En cinco pasos tubo en sus manos la manija de la puerta. Volteó su cabeza para dedicarle la mirada a su amiga. Y ahí estaba, la certeza de que era la ultima vez que miraba a Aurelia Villanueva, su tal vez única cercana en aquel curso.
La suerte lo acompaño. Del colegio el Cuarto Medio salía a una de las tantas ferias universitarias que se instalaban en los pueblos colindantes a la capital. Pasó desapercibido frente a las autoridades del portón y mezclándose entre la muchedumbre, que no cuestionó su persona en los metros que separaba su establecimiento de la avenida principal, revisó sus ahora sosegados pensamientos. ¿Qué es lo que debía hacer si la sensación era correcta? A su corta edad las necesidades de peso no fueron muchas. Se imaginó en dos situaciones que en gran medida habían ocupado sus horas de melancolía y plenitud. Y lo primero que debía hacer, entendiendo que el tiempo era algo de lo cual no se podía confiar, era ver a su padre.

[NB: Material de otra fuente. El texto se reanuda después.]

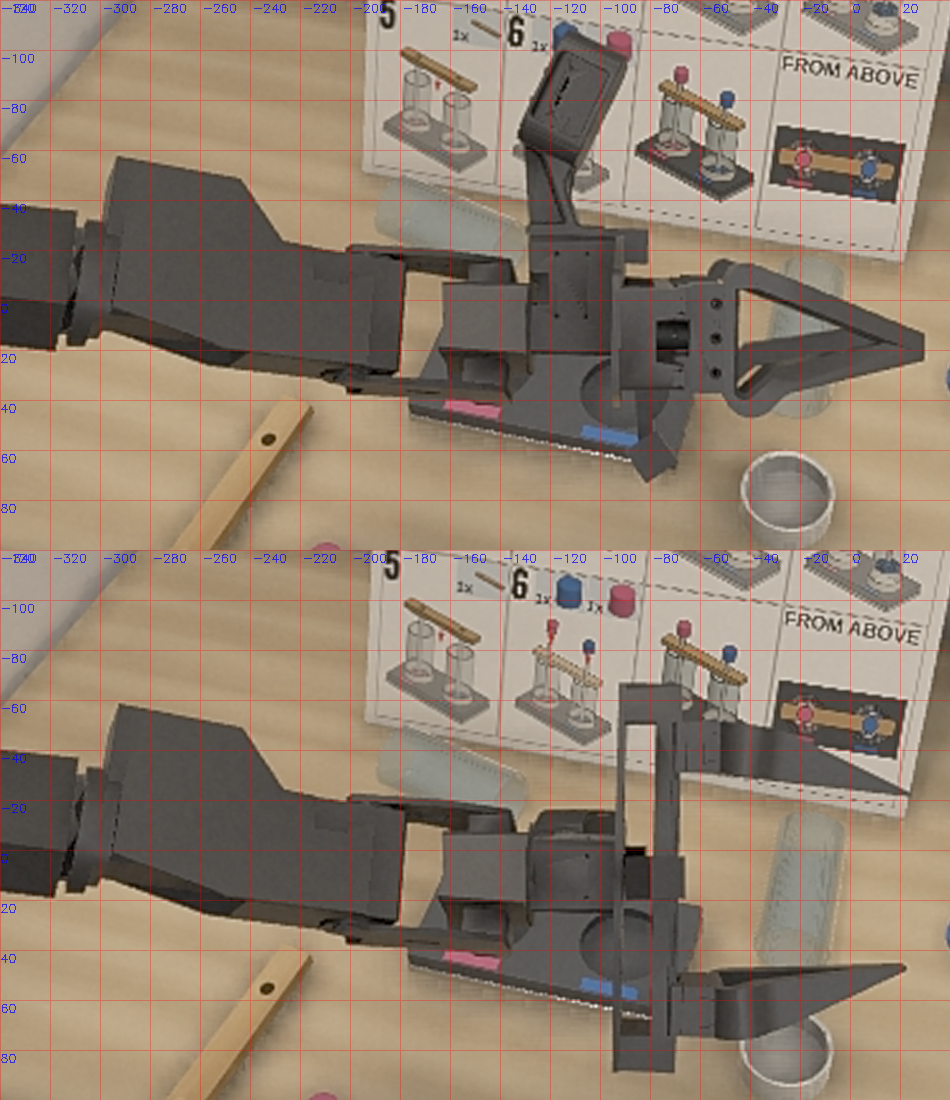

Martín cursaba sexto básico cuando Evaristo se fue de la casa. En dos noches su corazón había quedado fragmentado en placas como si fuera la mismísima corteza terrestre. En la once de pan y margarina sus padres le anunciaron que ya no era posible continuar con el matrimonio, por temas que jamás mencionaron, por peleas que nunca manifestaron, por razones que quedaron difusas en los mantos de magma a temperaturas tan altas que no era posible acceder a ellas. Él solo debía entender y agradecer que el proceso había sido civilizado. Esa noche supo lo que era llorar, para cerrar las ventanas trancadas a veces eran necesarias las malas palabras, los insultos, hasta los golpes. Así se hubiesen ahorrado años de psicoterapias para arrebatarle de su pecho aquella culpa que no lo dejaba dormir, que no lo dejaba salir de su habitación, que no lo dejaba hacer amigos o simplemente, no le permitía reír como lo hacían el resto de los muchachos. La segunda noche fue la peor. Su padre tomó las pertenencias que creyó necesarias, las acomodo en su camioneta roja y sin mencionar paradero alguno ni intención futura, se perdió en la telaraña de calles de su villa.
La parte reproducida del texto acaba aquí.